Lightning, by definition, is the “discharge of atmospheric electricity from one cloud to another or from a cloud to the earth.”
When considering lightning, particularly as it relates to Lightning Protection, it is extremely important to keep in mind that this phenomenon is simply a massive spark of discharged electricity. Everyone has had the experience of being “shocked” when you touch a door knob after walking across a carpet. This “shock” is static electricity created by the friction of dissimilar materials rubbing together. In this instance your shoes and the carpet. The same thing happens on a grand scale in a thunderstorm.
In the case of lightning, the friction is between small particles carried in a thunderstorm. Thunderstorms can be localized events or part of a weather system. In either case they are the result of warm and cool air masses colliding. The introduction of cooler air causes the warmer air to rise high up into the atmosphere.
The rising hot air carries moisture high into the atmosphere thus creating the tall clouds associated with thunderstorms. Eventually the warm air climbs so high into the atmosphere that it cools and begins to sink back down. A cycle of rising and falling within the cloud develops. During this up and down process particles within the cloud collide and begin to take on different electrical charges – some positive – some negative. Different sections of the cloud begin to carry particular charges. These opposite charges are attracted to each other but the high resistance of air keeps them apart. The same process that is happening within the cloud is also happening below the cloud. Charged areas develop on the ground. These pockets of oppositely charged particles eventually become strong enough that the differences in charge or potential must release – this release is lightning.

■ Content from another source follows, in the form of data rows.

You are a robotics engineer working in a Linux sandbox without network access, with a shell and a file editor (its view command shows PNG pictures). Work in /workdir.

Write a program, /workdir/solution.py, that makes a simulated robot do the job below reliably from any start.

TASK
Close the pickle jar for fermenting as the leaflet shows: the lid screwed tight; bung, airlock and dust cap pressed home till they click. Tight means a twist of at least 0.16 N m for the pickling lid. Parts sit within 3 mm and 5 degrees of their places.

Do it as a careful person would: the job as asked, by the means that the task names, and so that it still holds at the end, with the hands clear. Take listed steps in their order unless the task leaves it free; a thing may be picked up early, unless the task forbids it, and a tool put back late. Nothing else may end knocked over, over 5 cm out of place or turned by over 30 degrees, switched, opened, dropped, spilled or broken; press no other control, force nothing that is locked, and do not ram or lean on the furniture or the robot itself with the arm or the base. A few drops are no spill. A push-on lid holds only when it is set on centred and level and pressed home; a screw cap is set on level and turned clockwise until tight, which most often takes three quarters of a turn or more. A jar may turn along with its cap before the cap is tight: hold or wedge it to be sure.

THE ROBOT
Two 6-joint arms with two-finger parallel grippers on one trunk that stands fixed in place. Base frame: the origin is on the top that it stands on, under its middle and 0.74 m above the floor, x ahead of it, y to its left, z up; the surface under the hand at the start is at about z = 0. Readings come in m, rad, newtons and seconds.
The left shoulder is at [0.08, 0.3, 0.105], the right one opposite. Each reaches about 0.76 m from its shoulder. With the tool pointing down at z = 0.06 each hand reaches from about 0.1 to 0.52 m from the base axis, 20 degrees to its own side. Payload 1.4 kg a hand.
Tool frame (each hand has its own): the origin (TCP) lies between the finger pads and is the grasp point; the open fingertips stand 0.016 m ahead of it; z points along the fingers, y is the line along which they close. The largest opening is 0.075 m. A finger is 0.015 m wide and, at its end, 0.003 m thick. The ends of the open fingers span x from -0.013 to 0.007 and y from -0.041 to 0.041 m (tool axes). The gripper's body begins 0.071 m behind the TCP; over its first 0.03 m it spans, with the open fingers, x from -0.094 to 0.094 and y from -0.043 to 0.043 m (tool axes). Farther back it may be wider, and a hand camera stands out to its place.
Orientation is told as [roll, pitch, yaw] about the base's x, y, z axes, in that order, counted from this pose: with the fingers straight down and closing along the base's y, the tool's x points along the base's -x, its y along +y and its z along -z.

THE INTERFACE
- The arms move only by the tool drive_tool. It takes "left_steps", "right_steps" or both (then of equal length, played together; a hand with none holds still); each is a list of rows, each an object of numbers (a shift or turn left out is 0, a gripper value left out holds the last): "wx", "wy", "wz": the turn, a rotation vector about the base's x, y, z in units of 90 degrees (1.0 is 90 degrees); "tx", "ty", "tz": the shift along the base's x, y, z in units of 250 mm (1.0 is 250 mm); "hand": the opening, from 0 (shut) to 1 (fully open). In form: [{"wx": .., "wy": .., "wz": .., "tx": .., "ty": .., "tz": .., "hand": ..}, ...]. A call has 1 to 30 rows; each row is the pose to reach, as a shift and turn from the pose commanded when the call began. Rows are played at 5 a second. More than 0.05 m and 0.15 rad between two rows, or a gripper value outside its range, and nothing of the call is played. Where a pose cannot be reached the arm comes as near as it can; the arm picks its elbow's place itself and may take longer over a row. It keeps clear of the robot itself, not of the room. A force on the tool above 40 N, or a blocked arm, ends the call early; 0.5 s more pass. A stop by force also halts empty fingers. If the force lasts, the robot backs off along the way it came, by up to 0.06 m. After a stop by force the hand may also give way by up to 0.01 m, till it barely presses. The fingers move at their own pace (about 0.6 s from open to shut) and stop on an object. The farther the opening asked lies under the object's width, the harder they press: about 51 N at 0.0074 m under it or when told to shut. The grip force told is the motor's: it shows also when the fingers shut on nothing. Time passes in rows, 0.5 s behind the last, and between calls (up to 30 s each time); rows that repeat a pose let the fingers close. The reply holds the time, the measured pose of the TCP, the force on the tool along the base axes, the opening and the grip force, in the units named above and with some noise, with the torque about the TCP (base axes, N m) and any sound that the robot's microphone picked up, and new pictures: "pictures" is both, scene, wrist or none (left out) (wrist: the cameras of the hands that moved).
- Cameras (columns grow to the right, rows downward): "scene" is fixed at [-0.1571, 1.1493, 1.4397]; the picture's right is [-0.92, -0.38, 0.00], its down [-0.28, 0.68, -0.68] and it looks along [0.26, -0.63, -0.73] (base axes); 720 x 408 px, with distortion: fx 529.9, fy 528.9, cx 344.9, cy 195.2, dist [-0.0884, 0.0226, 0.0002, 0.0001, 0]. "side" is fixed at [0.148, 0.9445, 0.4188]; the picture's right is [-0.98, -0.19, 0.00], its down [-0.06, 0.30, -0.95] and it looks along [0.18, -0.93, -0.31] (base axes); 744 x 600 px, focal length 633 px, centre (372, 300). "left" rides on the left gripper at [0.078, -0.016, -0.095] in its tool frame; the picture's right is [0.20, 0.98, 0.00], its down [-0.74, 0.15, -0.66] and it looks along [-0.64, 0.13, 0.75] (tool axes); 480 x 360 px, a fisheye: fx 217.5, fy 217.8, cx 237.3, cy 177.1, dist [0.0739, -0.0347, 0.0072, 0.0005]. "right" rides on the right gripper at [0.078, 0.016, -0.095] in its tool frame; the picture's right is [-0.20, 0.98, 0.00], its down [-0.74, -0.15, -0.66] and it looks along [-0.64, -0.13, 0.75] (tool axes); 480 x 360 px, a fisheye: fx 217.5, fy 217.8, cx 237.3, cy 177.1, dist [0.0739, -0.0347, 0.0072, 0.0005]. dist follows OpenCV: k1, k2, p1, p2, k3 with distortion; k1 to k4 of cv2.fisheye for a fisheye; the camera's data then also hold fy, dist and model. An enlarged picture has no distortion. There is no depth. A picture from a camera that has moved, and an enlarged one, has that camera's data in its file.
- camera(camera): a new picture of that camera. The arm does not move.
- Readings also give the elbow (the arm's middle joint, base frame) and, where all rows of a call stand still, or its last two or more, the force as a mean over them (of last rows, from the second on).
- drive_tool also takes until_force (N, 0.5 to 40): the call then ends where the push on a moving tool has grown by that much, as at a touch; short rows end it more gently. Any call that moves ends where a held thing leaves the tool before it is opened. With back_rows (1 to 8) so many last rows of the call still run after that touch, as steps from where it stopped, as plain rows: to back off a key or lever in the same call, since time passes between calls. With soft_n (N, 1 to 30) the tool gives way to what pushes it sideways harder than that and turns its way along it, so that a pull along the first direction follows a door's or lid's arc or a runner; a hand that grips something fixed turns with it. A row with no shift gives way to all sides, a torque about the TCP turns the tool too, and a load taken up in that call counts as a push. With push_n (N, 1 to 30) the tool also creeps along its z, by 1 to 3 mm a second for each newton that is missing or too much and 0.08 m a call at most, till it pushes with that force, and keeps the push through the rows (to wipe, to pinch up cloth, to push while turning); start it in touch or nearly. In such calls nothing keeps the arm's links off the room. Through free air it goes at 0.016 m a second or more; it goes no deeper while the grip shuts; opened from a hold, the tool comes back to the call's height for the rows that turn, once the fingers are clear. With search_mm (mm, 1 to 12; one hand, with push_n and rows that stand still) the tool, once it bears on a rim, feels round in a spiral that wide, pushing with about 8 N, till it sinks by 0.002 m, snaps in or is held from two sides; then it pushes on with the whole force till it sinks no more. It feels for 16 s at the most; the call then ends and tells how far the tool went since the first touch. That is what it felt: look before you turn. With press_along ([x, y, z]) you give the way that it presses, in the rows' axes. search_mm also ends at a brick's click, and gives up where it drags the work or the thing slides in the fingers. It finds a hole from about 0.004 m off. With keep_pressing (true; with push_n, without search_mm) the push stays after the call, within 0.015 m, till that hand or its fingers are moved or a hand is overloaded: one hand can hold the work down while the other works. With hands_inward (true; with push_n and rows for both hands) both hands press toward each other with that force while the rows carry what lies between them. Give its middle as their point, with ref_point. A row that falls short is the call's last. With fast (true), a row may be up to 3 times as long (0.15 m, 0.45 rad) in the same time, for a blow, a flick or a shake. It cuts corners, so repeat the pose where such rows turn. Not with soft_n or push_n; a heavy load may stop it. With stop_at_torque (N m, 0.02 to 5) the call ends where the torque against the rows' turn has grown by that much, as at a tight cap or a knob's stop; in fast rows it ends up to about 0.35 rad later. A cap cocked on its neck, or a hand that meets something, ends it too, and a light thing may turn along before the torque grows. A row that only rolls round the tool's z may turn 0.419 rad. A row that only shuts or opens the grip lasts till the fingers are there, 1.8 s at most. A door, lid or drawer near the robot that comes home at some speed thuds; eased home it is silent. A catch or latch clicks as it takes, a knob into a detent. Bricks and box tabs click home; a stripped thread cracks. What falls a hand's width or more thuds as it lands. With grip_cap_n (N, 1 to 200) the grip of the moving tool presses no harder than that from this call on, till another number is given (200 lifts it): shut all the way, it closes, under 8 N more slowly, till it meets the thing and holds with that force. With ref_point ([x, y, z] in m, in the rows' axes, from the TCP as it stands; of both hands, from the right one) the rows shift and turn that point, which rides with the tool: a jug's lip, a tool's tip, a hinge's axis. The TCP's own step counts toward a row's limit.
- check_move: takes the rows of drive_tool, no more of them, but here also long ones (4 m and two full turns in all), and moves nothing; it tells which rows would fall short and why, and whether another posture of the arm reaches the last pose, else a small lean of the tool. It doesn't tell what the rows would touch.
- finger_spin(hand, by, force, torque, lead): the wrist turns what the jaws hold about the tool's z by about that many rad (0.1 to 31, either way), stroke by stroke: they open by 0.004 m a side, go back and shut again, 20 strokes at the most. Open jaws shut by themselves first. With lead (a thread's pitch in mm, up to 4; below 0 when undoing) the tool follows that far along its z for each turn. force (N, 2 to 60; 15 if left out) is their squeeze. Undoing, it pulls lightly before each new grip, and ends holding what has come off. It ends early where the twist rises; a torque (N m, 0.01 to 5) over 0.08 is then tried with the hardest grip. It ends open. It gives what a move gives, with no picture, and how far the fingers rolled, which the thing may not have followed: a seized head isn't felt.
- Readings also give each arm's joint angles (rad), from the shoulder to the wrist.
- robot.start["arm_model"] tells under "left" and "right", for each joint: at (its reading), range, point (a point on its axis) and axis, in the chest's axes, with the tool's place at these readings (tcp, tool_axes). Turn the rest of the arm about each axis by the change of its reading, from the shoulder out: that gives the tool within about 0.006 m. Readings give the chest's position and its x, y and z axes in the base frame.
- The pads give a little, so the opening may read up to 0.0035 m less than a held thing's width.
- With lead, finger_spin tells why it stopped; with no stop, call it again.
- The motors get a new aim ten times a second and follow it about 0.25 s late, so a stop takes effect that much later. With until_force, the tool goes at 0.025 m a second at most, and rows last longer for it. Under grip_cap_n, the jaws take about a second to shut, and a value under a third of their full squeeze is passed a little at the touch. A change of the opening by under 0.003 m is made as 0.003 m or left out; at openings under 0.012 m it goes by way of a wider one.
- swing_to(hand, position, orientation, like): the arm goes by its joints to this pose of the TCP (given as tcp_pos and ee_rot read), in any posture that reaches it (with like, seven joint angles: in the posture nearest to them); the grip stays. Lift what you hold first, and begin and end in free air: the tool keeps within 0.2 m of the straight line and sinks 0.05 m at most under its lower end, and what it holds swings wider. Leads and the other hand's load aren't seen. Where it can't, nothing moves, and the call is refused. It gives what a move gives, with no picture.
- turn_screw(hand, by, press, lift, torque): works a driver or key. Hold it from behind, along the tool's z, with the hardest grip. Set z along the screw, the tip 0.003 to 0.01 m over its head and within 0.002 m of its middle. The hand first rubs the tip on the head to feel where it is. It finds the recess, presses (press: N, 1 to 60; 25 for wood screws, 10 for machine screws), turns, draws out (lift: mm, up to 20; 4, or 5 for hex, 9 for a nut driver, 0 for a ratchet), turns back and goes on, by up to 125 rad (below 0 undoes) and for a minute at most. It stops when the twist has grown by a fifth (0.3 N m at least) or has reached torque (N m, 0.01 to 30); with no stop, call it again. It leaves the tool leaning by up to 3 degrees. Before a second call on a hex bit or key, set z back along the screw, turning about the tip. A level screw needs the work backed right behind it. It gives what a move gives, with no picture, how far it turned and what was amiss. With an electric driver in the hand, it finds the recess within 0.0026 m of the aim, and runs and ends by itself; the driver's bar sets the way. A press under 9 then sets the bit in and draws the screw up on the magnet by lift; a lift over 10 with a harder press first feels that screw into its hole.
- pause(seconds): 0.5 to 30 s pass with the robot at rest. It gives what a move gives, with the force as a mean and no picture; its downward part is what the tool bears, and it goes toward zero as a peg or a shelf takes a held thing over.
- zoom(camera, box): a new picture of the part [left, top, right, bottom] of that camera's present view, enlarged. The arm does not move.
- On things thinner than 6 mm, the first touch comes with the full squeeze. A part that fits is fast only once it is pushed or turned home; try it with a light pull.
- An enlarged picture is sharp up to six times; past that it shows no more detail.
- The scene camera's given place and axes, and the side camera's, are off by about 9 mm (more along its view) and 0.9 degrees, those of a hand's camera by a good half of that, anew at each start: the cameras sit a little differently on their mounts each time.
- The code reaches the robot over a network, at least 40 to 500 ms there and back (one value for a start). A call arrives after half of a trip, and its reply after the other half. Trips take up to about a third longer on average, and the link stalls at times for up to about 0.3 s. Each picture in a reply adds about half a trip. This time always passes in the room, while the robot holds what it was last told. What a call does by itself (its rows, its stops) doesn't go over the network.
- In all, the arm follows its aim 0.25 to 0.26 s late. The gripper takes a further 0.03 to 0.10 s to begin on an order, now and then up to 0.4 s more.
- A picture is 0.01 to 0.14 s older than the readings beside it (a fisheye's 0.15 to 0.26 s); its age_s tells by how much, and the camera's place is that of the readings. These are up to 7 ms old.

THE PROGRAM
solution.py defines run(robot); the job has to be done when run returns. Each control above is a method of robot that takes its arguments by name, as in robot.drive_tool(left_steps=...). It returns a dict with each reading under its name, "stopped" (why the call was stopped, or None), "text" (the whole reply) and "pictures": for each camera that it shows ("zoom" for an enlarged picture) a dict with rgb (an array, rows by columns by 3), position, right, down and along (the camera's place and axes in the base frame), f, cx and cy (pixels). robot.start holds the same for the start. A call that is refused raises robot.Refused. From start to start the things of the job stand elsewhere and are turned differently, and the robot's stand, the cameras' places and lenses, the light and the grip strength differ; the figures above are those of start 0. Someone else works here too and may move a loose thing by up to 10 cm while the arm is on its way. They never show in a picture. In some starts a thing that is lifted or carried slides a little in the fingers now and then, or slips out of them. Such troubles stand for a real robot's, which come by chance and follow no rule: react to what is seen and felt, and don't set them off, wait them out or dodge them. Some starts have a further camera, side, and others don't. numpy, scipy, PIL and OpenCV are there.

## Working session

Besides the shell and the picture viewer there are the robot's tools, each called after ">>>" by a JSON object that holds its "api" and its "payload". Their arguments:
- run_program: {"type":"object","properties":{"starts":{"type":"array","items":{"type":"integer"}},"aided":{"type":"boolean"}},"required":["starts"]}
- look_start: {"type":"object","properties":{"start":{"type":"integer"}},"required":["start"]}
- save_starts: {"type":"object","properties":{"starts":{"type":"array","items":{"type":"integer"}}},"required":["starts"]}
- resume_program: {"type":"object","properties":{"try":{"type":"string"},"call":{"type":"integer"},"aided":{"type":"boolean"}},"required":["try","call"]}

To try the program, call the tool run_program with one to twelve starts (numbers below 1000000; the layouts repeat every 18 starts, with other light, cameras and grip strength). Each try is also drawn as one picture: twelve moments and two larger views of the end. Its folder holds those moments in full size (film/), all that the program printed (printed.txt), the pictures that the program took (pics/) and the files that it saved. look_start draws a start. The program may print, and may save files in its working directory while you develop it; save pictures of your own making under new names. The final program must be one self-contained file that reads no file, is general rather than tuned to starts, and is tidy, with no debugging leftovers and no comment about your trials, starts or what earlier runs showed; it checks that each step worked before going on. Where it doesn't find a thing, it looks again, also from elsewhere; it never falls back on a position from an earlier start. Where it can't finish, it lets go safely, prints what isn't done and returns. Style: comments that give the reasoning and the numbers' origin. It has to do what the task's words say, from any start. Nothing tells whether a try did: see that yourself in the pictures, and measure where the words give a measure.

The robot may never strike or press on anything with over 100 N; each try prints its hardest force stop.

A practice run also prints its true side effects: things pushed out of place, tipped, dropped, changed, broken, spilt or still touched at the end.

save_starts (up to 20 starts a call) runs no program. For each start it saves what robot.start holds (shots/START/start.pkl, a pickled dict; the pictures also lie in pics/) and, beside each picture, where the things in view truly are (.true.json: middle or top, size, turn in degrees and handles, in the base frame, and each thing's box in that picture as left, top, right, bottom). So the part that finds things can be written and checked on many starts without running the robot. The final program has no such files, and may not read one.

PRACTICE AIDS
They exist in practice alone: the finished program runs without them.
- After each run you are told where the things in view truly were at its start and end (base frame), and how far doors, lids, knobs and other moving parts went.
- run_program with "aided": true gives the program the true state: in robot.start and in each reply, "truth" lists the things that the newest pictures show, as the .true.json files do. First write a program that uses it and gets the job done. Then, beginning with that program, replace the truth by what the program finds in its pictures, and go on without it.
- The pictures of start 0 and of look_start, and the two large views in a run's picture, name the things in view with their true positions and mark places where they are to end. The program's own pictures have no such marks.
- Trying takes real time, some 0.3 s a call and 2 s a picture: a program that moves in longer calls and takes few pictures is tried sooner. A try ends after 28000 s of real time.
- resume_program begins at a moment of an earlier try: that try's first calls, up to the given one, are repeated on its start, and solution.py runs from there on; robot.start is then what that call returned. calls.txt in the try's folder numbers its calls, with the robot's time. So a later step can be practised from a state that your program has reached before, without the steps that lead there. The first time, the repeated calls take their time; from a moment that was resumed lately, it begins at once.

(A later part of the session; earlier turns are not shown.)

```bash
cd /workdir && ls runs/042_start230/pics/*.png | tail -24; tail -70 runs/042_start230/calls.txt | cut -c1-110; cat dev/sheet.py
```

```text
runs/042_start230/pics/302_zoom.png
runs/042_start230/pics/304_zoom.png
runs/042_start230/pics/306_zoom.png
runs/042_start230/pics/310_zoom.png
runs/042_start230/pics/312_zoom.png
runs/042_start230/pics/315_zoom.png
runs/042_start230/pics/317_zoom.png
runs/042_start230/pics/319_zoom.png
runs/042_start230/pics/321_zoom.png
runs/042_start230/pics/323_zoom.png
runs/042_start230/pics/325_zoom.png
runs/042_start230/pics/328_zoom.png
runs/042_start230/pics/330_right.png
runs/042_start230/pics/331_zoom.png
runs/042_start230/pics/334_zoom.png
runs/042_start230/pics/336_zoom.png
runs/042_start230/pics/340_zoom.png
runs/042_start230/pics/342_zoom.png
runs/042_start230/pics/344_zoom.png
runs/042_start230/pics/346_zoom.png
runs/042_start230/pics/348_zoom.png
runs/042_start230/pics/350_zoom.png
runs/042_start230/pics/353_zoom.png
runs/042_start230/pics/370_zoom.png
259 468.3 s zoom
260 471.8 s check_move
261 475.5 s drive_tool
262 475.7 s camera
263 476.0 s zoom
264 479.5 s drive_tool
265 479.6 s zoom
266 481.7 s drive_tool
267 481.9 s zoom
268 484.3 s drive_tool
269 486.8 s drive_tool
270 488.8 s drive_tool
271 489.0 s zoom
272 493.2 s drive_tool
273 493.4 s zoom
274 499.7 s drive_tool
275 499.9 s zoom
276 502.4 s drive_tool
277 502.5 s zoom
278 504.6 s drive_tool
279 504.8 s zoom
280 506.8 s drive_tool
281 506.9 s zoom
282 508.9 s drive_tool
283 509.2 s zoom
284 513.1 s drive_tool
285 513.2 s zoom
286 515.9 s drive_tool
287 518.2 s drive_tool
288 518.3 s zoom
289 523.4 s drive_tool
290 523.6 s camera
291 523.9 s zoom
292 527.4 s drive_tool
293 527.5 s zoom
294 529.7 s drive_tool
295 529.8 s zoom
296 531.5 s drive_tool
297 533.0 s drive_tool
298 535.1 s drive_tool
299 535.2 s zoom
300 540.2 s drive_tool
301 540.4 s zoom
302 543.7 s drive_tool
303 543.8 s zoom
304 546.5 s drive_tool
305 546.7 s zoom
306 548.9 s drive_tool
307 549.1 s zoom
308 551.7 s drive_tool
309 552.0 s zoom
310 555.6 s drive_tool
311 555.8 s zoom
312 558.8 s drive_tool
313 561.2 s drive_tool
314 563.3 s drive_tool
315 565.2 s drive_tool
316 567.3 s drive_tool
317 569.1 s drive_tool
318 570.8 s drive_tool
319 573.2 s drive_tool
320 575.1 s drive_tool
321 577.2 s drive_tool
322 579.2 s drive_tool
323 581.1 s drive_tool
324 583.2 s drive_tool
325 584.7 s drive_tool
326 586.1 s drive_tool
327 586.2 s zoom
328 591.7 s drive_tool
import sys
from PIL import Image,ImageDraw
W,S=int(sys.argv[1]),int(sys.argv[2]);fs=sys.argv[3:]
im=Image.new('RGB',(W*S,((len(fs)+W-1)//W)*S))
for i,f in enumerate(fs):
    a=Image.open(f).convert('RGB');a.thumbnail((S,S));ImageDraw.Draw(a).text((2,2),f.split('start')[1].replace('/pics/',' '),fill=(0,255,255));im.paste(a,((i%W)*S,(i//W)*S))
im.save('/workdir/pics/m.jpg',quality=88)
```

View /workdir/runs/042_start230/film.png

The drawing shows the many forms that lightning takes. Lightning can also flash within a cloud, between two clouds, from cloud to air, and from cloud to ground. Obviously it is the cloud to ground lightning we are most concerned with.
The path that the lightning follows through the air to the ground is called the STEPPED LEADER. The stepped leader is the jagged path that lightning takes as it struggles to move through air. These steps range in length from 30 to 600 feet. Once the lightning has stepped to within a couple hundred feet of the ground, the charges that have built up on the ground begin to come into play. On the ground the charge, in effect, strains upward and gathers on the edges and highest parts of objects such as trees, hills, roof tops, chimneys, flag poles, etc. As the approaching stepped leader nears the ground, the electric fields on ground objects becomes strong enough to produce sparks called counter-leaders, which race upward to meet the descending stepped leader.
When the two meet, a path to ground is established and the main lightning current instantly retraces that same path. This “return stroke” has an enormous amount of power that super heats the surrounding column of air causing it to expand at supersonic speed and creating the sound of thunder.